Later, I’ll try another test on a site with more advertising on it.

Thanks!

Another test, with a Wall Street Journal article. This one is an excellent test here—it shows PRECISELY the problem I’ve been discussing, and it’s on an important site too:

When clipped with clutter-free checked, the font is too small to read, and zooming results in line widths too wide to read. Either way, unreadable!

As before, when clutter-free is unchecked, it’s usable.

Here are my settings:

And another:

https://blogs.oracle.com/cloud-infrastructure/post/announcing-oracle-database-service-for-microsoft-azure

When clipped with clutter-free on, I actually got a blank page—just a headline and link .

Second try, clutter-free on: Font too small, zooming font results in line length too wide. Unreadable.

Clipped with clutter-free off is readable if I zoom the text. However, the lines go from edge-to-edge—so that’s barely a fit.

all that is being demonstrated is that the internet is a wild place. :wink:

2 Likes

For PDF single-page with clutter-free ticked, and “automatically resize” turned off in Settings, I still get wide PDFs that spill off the right side of the viewer inside DT. In the clipper, when I press Preview, I get exactly what I want.

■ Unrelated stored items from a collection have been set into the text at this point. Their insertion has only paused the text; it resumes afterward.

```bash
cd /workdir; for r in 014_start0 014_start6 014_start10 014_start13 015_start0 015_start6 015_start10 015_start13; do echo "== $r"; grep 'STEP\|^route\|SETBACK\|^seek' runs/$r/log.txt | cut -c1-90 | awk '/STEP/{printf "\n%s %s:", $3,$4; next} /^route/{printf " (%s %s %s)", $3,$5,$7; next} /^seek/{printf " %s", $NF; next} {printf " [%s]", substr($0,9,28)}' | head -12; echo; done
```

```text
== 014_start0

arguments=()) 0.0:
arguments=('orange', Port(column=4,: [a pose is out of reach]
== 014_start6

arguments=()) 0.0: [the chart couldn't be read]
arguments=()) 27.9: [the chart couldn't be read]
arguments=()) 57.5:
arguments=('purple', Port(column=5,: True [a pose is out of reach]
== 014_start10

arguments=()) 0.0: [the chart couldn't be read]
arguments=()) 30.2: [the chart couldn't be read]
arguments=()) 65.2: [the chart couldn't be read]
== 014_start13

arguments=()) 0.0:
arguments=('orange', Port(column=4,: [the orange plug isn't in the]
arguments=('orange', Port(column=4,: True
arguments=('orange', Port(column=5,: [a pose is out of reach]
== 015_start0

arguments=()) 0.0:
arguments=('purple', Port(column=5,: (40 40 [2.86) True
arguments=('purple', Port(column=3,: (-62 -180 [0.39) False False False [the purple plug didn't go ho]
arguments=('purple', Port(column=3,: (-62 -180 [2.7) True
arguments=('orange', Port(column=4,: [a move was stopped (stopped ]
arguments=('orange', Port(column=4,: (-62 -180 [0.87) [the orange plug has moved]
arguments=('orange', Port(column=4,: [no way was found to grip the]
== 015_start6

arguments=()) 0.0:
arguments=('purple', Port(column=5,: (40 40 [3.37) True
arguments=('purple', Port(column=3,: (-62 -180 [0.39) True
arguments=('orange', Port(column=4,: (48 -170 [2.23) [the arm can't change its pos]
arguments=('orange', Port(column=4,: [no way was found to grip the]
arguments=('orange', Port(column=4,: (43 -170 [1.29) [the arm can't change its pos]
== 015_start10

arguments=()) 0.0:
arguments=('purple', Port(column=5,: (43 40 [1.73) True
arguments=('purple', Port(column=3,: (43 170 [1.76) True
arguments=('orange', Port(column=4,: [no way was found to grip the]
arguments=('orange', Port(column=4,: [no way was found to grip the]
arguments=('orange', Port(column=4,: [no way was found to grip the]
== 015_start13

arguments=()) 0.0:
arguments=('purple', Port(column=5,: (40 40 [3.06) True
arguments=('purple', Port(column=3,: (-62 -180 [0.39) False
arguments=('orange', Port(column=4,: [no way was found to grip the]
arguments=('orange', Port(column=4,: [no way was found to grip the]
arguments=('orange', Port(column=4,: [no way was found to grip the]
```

Turns out the default width is 1920pt, so I just set the PDF Clipping Width to 600 (instead of automatic) and got what I wanted.

and “automatically resize” turned off in Settings

This is unrelated to the width of a clipping.

Also…

The pixel width used is in the title.

Please provide a problematic URL as it’s clear this isn’t a global issue.

Can’t provide links in my post for some reason. Check out www_asktheheadhunter_com/resume-blasphemy

If you try it with no clipping width set vs. 600 pt, you get either a 1920pt wide PDF or a 600pt wide PDF.

612pt is width for 8.5"x11" so I’m cool with that.

Are you getting a mostly blank PDF when setting it to 600 or 612 points?